SP416 How to get from here to there OR how does technological change happen?

A pair of Pratt and Whitney JT3D engines on an early Boeing 707……http://en.wikipedia.org/wiki/Boeing_707

Yes that is right a jet engine is the focus for today’s blog. Of course it is not really about jet engines as such…that is just an example.

The question is technology itself.

New technology has to play a major part in improving our environment. If we are serious about reducing our dependence on oil and other fossil fuels, then pretty major technical changes are required-and sooner rather than later.

The problem is how do major technological changes arise and is there some way these can even be controlled or encouraged? Must we simply wait for technical change to ‘arrive’ in some kind of slow evolutionary process?

As it turns out there is quite a bit of social science writing on the subject of technical change. An interesting writer in this regard is the Dutch social scientist Frank Geels, who is a professor at the famous University of Sussex SPRU (Science Policy Research Unit). Over a fairly extensive  series of publications, he has interesting things to say about jet engines and rather more to say about how technical change occurs ( a profile of him and his work appears here; http://www.sussex.ac.uk/profiles/228052)

The publication I’ll be using as an example here is: Geels, F.W. (2006) ‘Co-evolutionary and multi-level dynamics in transitions: the transformation of aviation systems and the shift from propellor to turbojet (1930-1970)’, Technovation, Vol.26, pp.999-1016

First the bit about technical change. According to Geels technical change occurs at multiple reinforcing levels-and he has coined a whole approach labelled as the MLP (Multi Level Perspective) model. What does this mean?

Forget the idea of the genuis working in the garage to invent on his own some new technology-instead technologies evolve in complex layers of social, technical and economic interaction.

Not quite as romantic is it?

According to Geels change occurs at THREE levels: niche, regime, and landscape. When technical innovations reinforce each other at these three levels major technical transitions are likely to occur. Otherwise technical innovations are often bubbling away at each level, but remain apart and they fail to achieve their potential. It is the reinforcing effect of discrete levels coming together over time which produces major evolutionary and technical change. Such a synthesis can come about by chance, but it is also apparent that policies can be followed which look for and create reinforcing effects between the levels.

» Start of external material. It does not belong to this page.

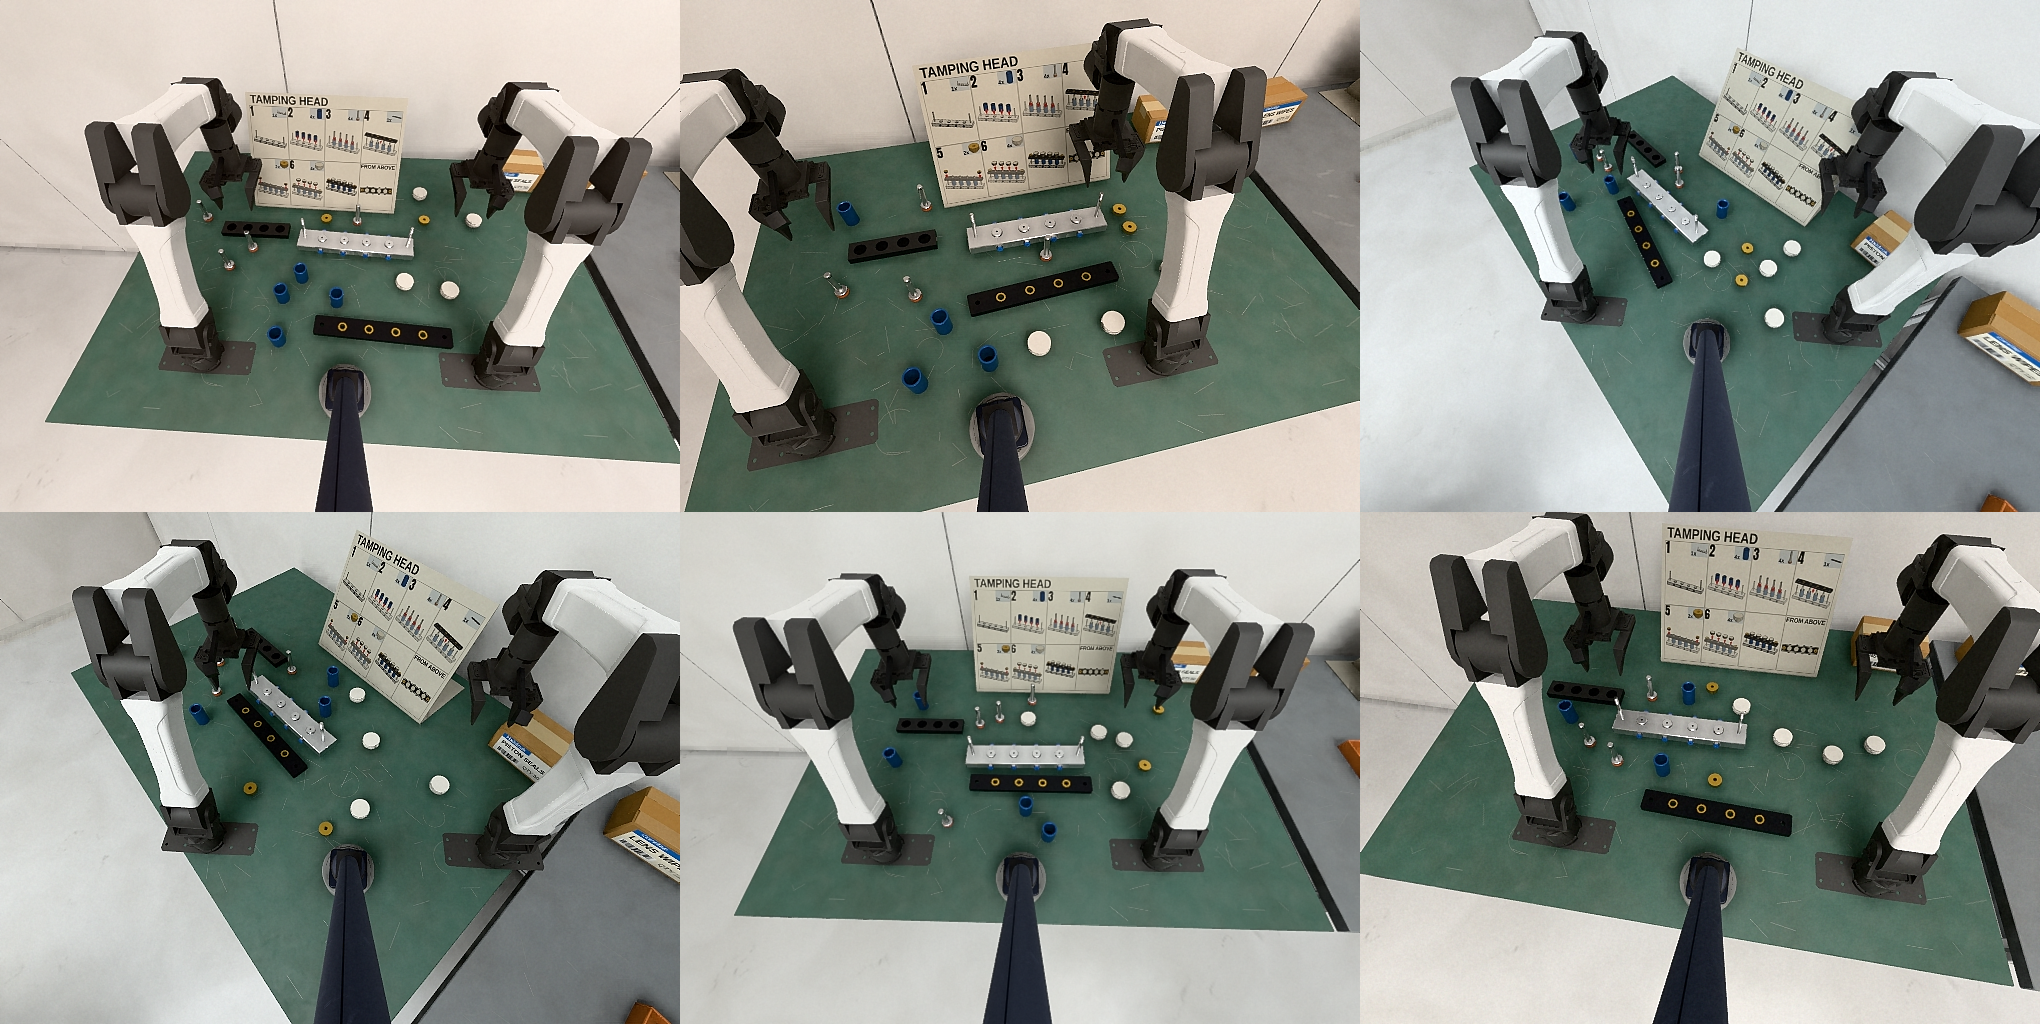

By niches, Geels means that technological niches are micro level, small social networks where a particular technology is developed, often by an individual firm, laboratory or as part of a particular project. He borrows specifically from the concept of an ‘ecological niche’, but the stress is as much on the sociological context in which a small technical community who are interested in a particular technology work to develop it, and yet the potential of the technology is usually less proven. Moreover, the boundaries  between one niche and any other may not be as clear-cut as happens with established mature technologies. Researchers or firms may dabble in related technology niches (Geels, 2006, p. 1004). They may variously prioritize them as well-believing some to be marginal technologies and others to be ‘sure bets’.

With regard to regimes, what Geels means is a direct invocation of the concept of ‘technical regime’ as developed by Nelson and Winter (1982)*. This means a meso-level system of norms, rules and standards which create some form of de facto or de jure technological governance. The regime include many more actors than just the technology developers. It includes users and shapers of a given technology. For example the growing railway technology of the early 19th century was governed by emerging regimes built around railway firms, regulations, state controls, passeneger and commercial interests, together with technological innovators. The most important regime contributions were to issues such as establishing norms on safety, guage, and ownership.

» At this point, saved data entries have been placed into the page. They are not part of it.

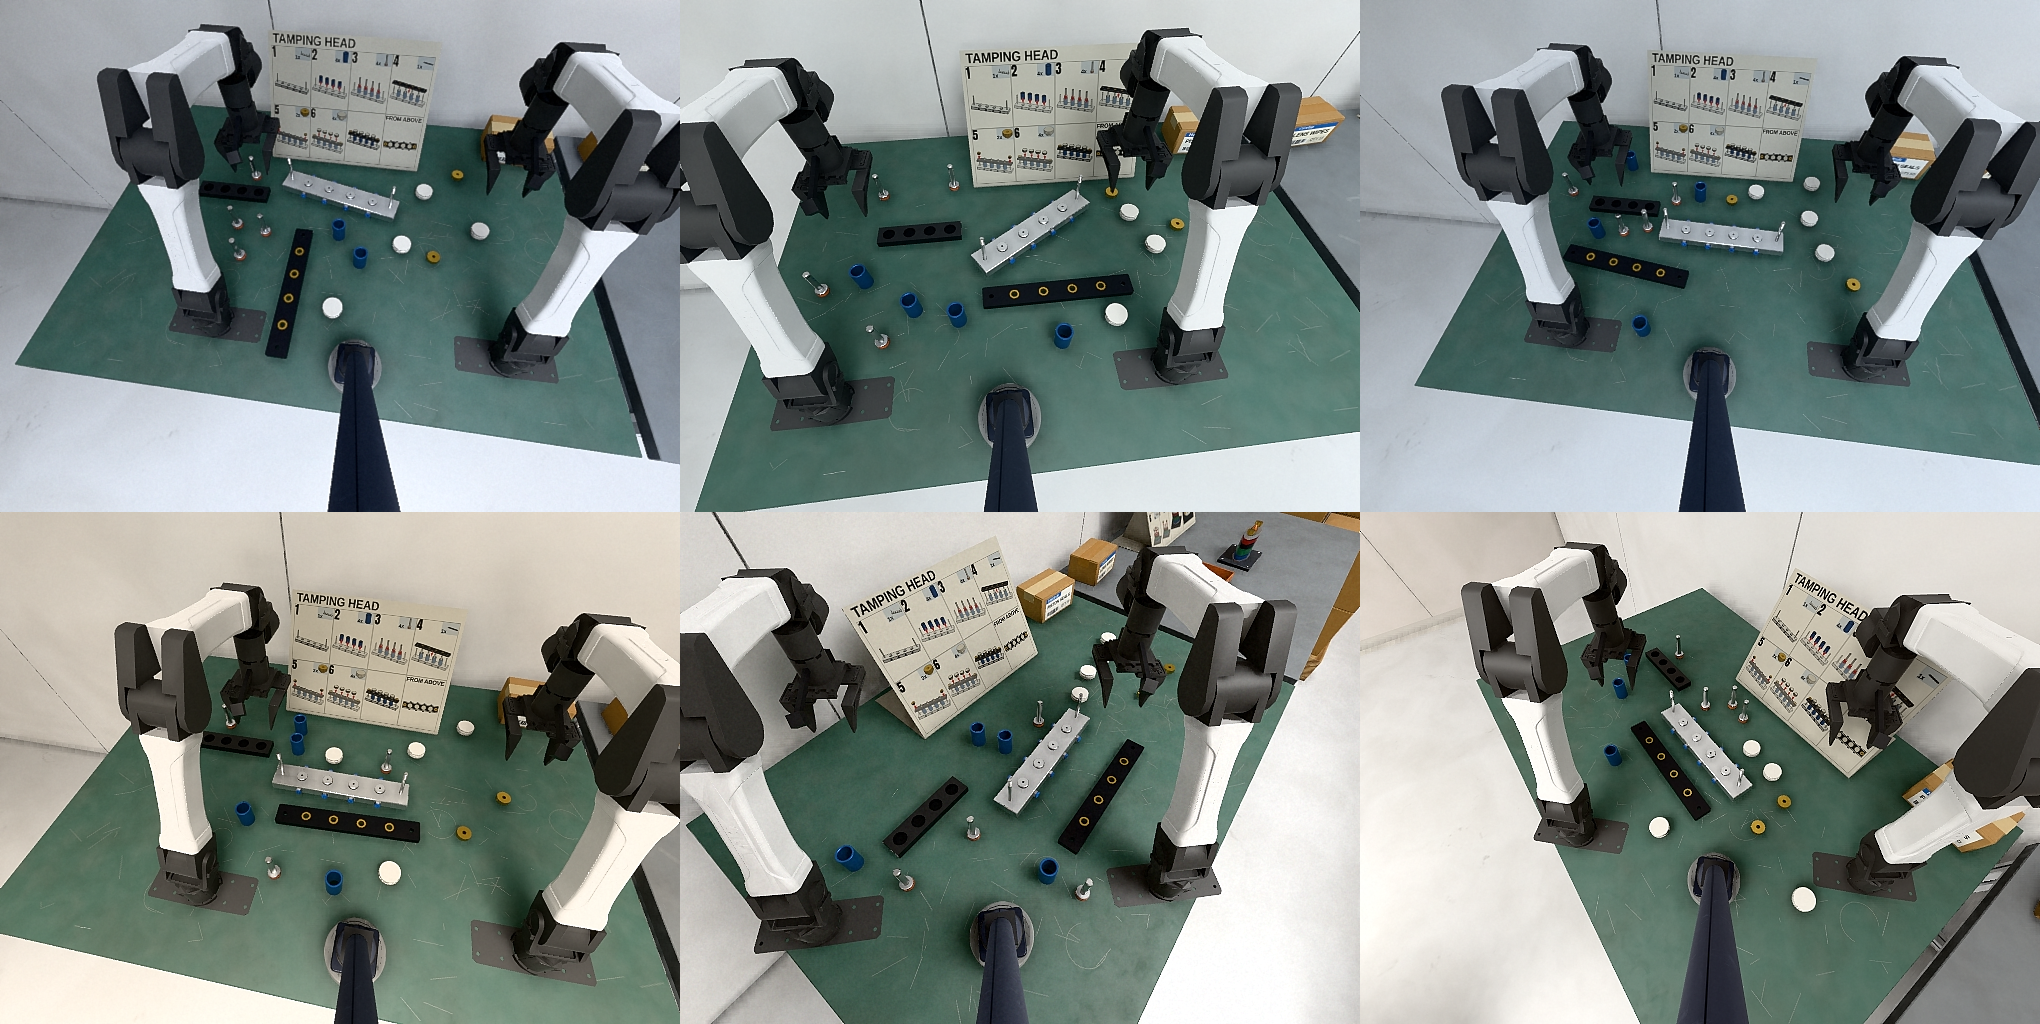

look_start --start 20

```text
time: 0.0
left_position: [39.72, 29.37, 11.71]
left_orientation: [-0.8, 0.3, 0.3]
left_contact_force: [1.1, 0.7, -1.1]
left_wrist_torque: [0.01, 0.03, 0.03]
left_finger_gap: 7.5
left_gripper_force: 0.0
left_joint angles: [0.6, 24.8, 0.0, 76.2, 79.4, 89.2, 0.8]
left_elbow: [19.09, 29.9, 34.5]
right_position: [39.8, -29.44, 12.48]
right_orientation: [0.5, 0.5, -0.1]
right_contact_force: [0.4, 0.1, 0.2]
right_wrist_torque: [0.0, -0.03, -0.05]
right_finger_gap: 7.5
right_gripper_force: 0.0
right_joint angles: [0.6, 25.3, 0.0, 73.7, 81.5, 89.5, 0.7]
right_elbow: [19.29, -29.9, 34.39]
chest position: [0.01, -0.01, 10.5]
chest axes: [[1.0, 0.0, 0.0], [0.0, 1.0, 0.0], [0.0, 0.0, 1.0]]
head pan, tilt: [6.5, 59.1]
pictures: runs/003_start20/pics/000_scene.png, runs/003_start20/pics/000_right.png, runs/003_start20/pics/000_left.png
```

Landscape is Geel’s own somewhat arcane terminology for macro level changes, and this could include the macro level of economic changes and natural resource constraints, but also macro political events that can stimulate or restrict demand for technology (war is an obvious example).  According to Geels an extensive, but not exclusive, list of landscape level considerations include: “economic growth, broad political coalitions, cultural and normative values, environmental problems, resource scarcities’ (and even) ‘the material and spatial arrangements of cities, factories, highways, and electricty infrastructures” (Geels, 2006, p.1004)

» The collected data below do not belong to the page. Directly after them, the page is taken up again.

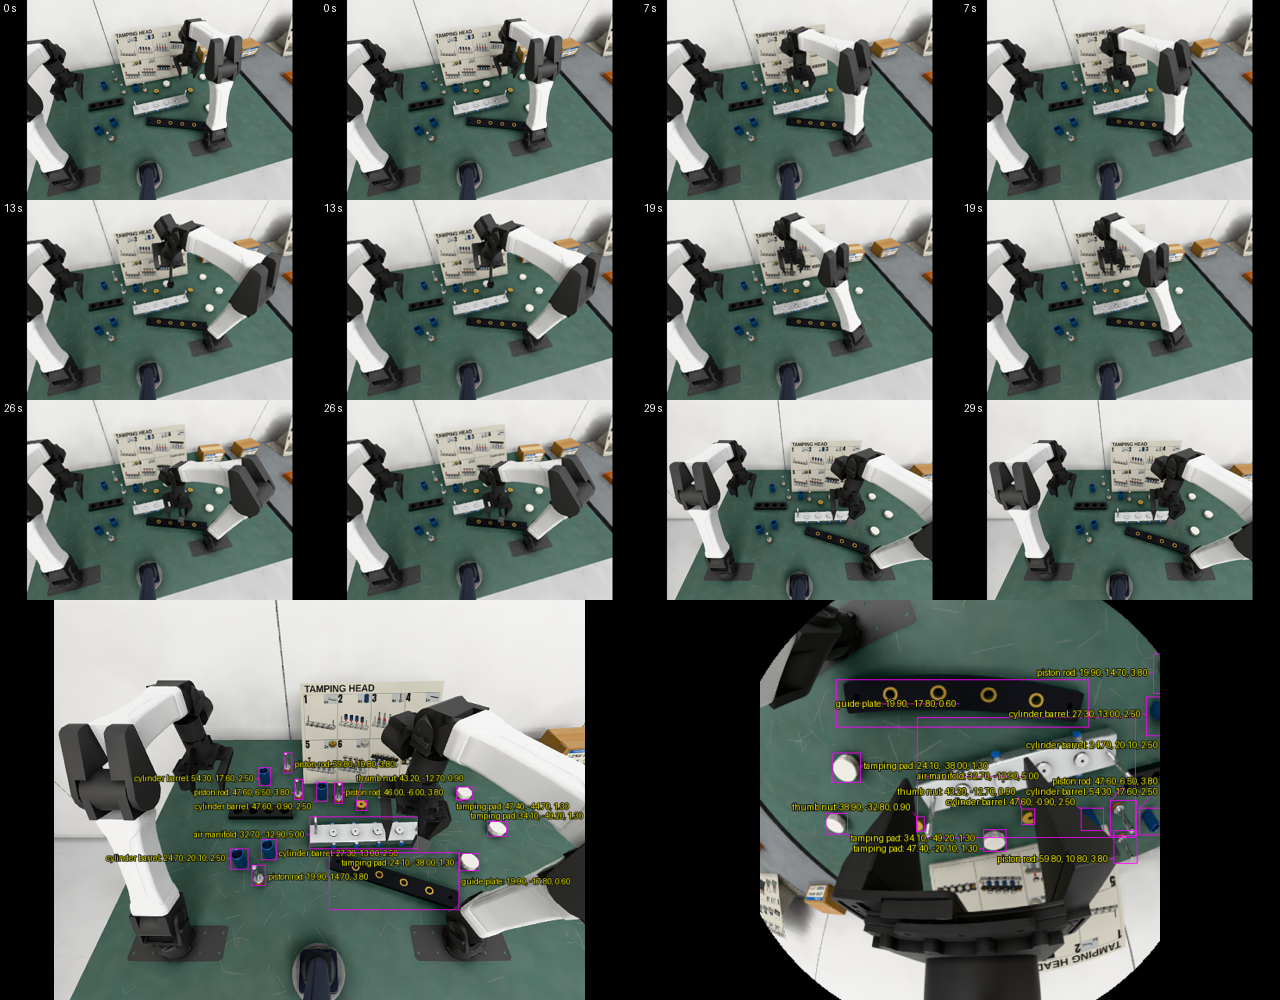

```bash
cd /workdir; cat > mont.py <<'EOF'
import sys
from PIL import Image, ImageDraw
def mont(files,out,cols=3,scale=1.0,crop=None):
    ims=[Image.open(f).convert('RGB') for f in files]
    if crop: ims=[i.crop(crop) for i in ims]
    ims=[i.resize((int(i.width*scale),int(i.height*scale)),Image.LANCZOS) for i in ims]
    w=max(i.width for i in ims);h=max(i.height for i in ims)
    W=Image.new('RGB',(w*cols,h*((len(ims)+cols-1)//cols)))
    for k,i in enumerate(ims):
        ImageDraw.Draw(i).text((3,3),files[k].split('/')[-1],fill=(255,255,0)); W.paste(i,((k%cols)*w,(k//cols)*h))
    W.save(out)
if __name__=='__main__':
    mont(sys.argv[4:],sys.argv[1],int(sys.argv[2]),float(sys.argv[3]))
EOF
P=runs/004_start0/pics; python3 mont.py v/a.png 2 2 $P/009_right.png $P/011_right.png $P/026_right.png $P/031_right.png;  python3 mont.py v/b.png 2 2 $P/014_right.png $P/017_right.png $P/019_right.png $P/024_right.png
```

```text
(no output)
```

As an example of a major technical change Geels offers the case-study of the shift from propellors to jets-a move which had quite a few environmental costs as jet aicraft used a lot more fuel than propellor alternatives.

Examples of niche, regime and landscape innovation furthering the shift to jets

According to Geel’s account a key niche development was the successful production of the J-57 engine which was as a direct result of military research from Cold-war era jet powered bombers. Without this engine, the radically innovative designs for the Boeing 707 and DC-8 simply would not have been possible. According to Geels: “especially the J-57 engine came to power very large aircraft such as the B-52 bomber, which entered service in 1952, and the civilian Boeing 707 and DC-8. Jet engines came to be seen as powerful all purpose engines” (Geels, 2006, p.1011).   That military engine (J-57) got renamed the JT-3 (as seen above-although the model in the picture above is in fact the D version, which is an importantly different variant from the J-57)

Examples of a regime innovation furthering the shift to jets was the 1952 decision by IATA (International Air Transport Association), a key forum for airlines and air tourist interests, to introduce discounted tourist tickets to develop an American tourist market for long haul travel. This in turn reflected an airliner business model where they wanted  increased capacity-bigger aicraft that could fly further and faster. This commercial change made big jets such as the Boeing 707 much more attractive and commercially viable once they emerged in the late 1950s. One change reinforced another, as Geels would have it.

Although Geels doesn’t explictedly give any detailed example of a landscape innovation furthering the shift to jets in his 2006 paper, it is clear that both the Second World War and espeically the Cold War were major landsacpe changes which furthered research on jets engines. Jets were originally a military development explored from the 1930s onward. However, in the early Cold War period, the British and American military in general did not want jet engines that appealed to civil aviation until the later 1940s. They wanted small jets engines that suited small nimble fighters-not civilian transport aircraft.  The larger bomber aircraft needed as the atomic arms race speeded up by the early 1950s, encouraged a very different type of jet engine compared with smaller fighther aircraft. Thus was born a technology niche which could be readily converted to civilian application by the mid 1950s. According the Geels this is the story behind the the J-57 engine which became in civilian guise the the JT-3.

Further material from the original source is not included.